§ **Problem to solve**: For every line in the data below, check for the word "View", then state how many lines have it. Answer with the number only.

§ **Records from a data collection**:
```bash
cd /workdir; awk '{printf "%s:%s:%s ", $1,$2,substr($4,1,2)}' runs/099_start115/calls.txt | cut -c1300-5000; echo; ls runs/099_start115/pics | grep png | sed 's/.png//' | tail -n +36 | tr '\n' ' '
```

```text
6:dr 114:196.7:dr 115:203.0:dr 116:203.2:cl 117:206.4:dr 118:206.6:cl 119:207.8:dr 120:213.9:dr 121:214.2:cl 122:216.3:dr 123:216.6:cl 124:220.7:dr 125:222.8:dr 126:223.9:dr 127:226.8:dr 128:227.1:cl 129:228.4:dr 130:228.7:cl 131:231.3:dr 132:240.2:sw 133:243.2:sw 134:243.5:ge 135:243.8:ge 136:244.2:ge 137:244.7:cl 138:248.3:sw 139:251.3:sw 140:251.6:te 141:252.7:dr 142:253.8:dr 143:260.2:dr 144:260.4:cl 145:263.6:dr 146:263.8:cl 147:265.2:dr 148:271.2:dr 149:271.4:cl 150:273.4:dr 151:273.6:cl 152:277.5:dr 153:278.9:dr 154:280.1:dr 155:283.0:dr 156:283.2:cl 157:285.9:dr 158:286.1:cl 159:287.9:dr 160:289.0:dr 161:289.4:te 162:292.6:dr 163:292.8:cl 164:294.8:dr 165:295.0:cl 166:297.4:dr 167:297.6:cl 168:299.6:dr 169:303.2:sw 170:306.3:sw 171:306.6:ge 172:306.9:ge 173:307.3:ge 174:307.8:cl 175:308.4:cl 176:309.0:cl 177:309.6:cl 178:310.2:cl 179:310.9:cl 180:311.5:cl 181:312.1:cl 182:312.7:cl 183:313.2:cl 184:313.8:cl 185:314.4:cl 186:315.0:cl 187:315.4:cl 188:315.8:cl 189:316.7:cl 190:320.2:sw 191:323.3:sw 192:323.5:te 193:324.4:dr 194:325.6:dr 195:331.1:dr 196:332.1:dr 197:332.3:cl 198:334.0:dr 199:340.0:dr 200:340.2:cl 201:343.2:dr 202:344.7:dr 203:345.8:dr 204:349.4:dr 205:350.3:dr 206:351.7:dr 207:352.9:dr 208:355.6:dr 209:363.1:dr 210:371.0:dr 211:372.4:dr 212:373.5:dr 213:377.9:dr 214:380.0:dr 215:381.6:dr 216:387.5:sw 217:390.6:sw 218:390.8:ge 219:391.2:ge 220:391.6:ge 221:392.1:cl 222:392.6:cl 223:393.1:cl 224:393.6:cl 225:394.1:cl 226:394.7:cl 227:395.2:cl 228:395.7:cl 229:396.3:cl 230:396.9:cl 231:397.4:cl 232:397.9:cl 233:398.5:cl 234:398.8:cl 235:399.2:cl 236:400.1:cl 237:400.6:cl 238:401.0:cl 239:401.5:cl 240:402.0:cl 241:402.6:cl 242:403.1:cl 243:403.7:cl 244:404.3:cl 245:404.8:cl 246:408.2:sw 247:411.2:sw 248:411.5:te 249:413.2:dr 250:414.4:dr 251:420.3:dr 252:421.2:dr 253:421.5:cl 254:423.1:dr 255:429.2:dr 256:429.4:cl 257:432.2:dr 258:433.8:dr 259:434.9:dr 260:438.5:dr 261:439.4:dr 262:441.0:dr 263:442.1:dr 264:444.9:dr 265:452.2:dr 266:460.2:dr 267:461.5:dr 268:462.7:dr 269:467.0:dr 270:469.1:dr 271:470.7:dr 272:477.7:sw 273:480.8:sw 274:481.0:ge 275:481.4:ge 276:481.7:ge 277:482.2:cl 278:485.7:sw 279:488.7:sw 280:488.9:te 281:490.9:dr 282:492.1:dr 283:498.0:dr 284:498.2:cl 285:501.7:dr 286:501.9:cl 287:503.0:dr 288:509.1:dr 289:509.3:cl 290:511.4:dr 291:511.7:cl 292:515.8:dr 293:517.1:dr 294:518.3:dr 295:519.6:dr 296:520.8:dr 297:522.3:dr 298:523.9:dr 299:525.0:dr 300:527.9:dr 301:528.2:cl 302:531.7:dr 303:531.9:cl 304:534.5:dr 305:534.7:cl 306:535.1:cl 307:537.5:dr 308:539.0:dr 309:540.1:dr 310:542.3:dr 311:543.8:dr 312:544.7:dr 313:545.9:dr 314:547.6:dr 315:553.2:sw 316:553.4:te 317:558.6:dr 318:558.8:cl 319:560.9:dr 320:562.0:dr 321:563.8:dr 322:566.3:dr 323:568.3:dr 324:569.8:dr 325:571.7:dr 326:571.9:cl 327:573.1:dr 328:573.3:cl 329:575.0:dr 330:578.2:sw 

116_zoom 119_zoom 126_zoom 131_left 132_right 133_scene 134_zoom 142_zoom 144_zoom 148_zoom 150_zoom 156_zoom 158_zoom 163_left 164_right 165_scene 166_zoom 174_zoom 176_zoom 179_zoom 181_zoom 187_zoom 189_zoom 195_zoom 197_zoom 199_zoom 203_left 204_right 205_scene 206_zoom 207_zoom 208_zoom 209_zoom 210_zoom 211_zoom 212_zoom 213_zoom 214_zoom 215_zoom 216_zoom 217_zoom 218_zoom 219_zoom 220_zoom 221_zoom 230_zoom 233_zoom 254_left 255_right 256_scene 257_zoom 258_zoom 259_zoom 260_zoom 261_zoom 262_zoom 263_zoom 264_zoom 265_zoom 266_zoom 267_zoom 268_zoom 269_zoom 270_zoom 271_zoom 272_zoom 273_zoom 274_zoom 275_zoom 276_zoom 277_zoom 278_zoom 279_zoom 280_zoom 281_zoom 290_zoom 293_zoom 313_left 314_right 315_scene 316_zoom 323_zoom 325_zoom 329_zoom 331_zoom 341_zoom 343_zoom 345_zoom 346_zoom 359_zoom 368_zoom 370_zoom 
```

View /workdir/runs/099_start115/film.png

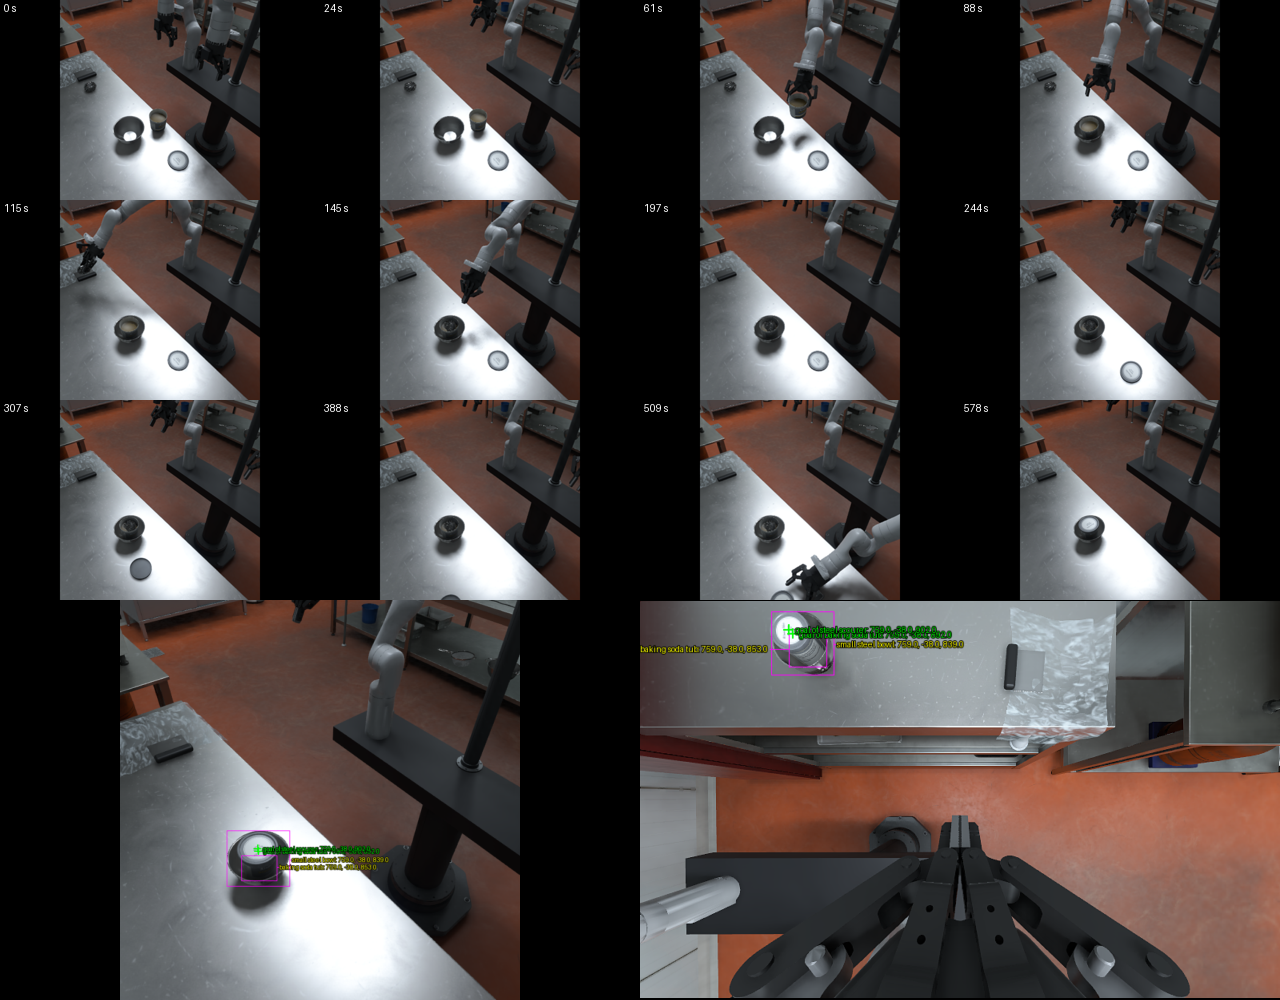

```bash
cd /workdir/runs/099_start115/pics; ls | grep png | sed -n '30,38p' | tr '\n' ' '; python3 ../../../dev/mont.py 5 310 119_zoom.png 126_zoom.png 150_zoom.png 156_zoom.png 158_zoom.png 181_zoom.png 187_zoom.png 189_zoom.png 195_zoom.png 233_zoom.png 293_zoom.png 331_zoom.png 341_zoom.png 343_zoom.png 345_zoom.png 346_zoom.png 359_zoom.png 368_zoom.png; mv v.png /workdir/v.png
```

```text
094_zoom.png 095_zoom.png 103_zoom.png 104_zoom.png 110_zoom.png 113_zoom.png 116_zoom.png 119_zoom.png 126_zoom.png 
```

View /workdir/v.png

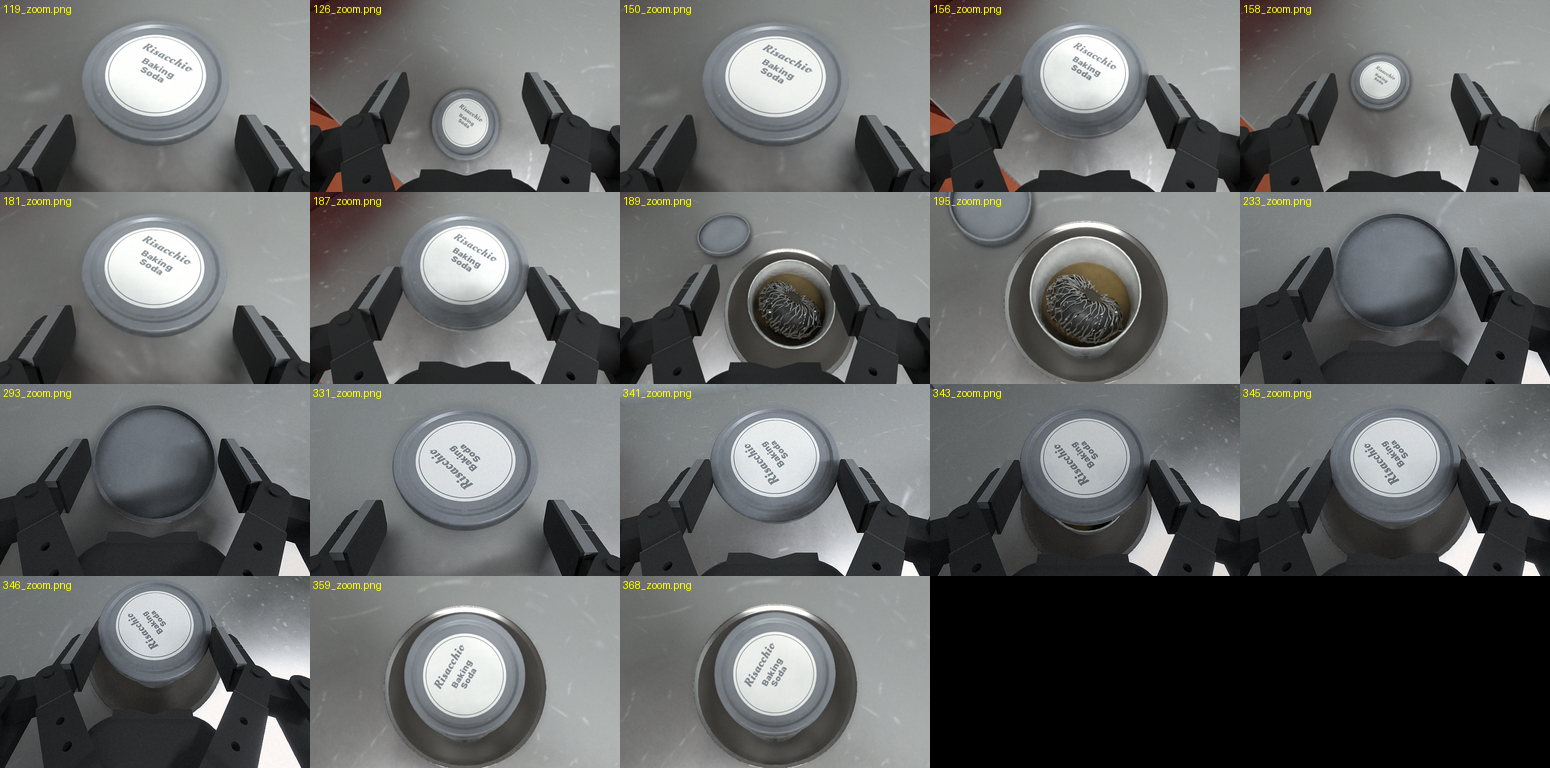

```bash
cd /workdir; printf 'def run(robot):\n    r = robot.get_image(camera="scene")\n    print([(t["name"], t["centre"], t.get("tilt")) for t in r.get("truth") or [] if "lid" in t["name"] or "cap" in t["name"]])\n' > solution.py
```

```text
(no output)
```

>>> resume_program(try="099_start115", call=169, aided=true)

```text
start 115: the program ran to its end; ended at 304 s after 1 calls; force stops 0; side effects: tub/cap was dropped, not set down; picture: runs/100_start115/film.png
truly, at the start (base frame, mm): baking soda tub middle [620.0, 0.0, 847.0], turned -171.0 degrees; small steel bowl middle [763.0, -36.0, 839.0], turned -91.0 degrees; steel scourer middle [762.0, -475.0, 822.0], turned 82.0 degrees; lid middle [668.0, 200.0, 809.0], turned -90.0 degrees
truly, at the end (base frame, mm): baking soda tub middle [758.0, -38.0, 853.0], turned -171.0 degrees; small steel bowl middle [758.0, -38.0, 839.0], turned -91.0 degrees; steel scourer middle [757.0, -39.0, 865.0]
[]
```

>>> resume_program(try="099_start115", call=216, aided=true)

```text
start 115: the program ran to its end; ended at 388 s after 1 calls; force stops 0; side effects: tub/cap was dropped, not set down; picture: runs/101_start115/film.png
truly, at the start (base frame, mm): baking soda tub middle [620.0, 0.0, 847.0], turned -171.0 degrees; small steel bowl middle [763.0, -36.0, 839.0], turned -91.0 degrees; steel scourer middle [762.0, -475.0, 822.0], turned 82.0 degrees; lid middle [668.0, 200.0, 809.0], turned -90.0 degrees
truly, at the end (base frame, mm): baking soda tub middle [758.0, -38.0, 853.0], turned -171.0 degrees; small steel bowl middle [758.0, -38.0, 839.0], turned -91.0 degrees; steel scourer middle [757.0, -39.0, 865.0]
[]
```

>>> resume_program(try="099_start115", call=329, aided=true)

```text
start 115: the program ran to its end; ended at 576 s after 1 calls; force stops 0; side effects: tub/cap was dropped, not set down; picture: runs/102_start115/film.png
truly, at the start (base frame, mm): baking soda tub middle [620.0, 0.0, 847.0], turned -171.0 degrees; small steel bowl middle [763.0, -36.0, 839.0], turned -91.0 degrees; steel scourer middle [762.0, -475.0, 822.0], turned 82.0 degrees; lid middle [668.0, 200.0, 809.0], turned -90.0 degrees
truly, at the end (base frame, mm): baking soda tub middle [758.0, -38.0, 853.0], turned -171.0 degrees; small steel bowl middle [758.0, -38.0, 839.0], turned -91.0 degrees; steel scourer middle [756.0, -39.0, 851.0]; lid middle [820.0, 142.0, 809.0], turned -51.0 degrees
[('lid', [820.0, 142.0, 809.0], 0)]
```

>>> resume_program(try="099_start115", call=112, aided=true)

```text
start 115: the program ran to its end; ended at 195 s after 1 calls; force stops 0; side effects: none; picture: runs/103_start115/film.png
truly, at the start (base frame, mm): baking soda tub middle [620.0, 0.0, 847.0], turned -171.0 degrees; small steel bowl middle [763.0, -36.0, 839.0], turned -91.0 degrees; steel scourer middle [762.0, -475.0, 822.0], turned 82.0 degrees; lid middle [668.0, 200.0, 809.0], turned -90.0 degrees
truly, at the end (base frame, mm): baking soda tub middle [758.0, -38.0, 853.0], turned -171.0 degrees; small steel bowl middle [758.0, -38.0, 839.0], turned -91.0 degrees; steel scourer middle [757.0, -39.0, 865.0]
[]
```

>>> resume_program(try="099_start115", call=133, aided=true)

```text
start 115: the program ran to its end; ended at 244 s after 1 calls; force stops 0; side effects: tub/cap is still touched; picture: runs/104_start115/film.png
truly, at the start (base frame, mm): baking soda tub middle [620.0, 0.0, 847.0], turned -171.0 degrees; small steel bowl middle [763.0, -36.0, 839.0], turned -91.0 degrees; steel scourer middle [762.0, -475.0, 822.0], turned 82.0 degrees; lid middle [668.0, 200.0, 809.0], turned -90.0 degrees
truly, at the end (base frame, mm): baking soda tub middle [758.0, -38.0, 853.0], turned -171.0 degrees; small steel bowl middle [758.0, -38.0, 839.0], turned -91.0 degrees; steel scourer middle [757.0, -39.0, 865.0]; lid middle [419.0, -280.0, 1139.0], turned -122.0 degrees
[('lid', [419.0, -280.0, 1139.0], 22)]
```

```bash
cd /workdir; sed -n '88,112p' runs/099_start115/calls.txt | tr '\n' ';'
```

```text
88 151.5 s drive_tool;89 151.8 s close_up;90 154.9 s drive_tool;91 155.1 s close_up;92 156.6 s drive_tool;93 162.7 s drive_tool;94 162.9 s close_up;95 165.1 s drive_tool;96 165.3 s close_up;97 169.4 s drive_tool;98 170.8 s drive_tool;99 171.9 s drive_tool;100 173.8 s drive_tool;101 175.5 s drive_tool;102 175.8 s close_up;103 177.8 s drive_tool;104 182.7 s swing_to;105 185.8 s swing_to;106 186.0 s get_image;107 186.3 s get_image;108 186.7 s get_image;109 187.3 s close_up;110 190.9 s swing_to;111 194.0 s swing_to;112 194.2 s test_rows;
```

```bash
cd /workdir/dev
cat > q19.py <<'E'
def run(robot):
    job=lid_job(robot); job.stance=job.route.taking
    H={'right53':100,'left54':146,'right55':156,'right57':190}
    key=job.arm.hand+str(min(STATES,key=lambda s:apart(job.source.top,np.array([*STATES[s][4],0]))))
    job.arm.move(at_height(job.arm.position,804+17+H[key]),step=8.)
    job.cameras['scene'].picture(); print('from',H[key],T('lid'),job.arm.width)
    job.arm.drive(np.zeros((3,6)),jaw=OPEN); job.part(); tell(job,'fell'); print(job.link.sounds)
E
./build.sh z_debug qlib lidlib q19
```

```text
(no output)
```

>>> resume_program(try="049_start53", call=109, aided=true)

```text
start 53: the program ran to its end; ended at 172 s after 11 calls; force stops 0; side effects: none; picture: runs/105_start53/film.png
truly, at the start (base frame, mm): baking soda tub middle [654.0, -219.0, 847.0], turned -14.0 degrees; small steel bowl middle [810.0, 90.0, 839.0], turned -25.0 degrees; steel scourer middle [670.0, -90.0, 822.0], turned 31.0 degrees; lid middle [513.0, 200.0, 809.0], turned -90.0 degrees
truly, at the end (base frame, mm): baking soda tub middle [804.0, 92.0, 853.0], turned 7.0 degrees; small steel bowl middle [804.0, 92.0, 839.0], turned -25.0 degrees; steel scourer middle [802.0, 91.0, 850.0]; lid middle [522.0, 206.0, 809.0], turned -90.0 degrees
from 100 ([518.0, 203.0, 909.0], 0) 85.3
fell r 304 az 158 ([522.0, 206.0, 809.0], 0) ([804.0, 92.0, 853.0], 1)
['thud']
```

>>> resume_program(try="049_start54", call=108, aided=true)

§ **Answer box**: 2